Все эти дни Плацидия делала вид, что не придает никакого внимания опасности, которой ей мог угрожать Аэций. Но на сей раз она уже не могла сдержать радости.

— Значит, сдается?! — воскликнула она.

Аспар, улыбаясь, пожал плечами.

— Отнюдь, о великая… Он только хочет предложить тебе свои условия…

Она не дала ему договорить, разразившись диким гневом. Это что?.. Какой-то там Аэций, жалкий прислужник раздавленного, как гнусный червь, негодяя, смеет ей, внучке, дочери и сестре императоров, предъявлять свои требования?.. И он, Аспар, смеет ей об этом докладывать?.. Несчастный!.. Он действительно заслуживает того, чтобы ему вырвали язык!.. И если ему прощают, то — пусть он знает — отнюдь не потому, что она ему чем-то обязана, а потому, что он как солдат неримлянин, воспитанный вдали от двора, не ведает — несчастный! — что делает!.. Пусть же как можно скорей скроется с ее глаз!..

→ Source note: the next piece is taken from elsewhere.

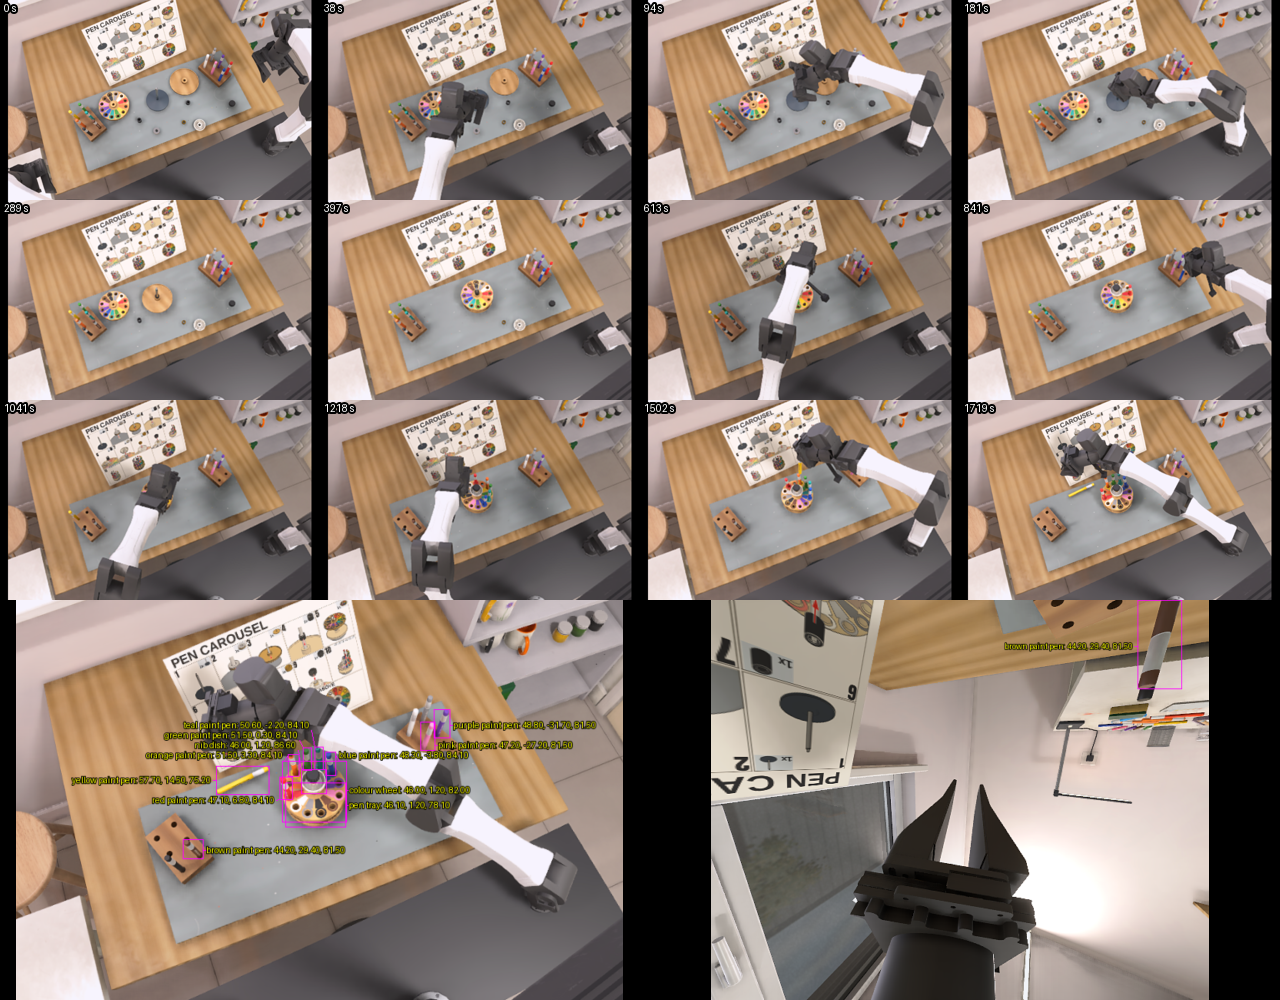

Аспар покинул комнату, отвешивая низкие поклоны и не переставая улыбаться; а через минуту явились декурионы Аквилеи, дабы коленопреклоненно, со слезами на глазах умолять великую Плацидию пожалеть город, в стенах которого она пережила минуты блистательного триумфа… Не успели они убраться, устрашенные ее гневом, как явились патриций Феликс и префект Фауст. Смиренно преклонили колени, поцеловали край одежды, даже коснулись лбом пола у ее ног — но не ушли, пока не убедила, что иного выхода нет.

Вечером того же дня отправился в лагерь гуннов в качестве заложника гот Сигизвульт, но еще раньше, чем месяц взошел над Аквилеей, вернулся обратно: Аэций велел сказать, что голова Сигизвульта не стоит его жизни…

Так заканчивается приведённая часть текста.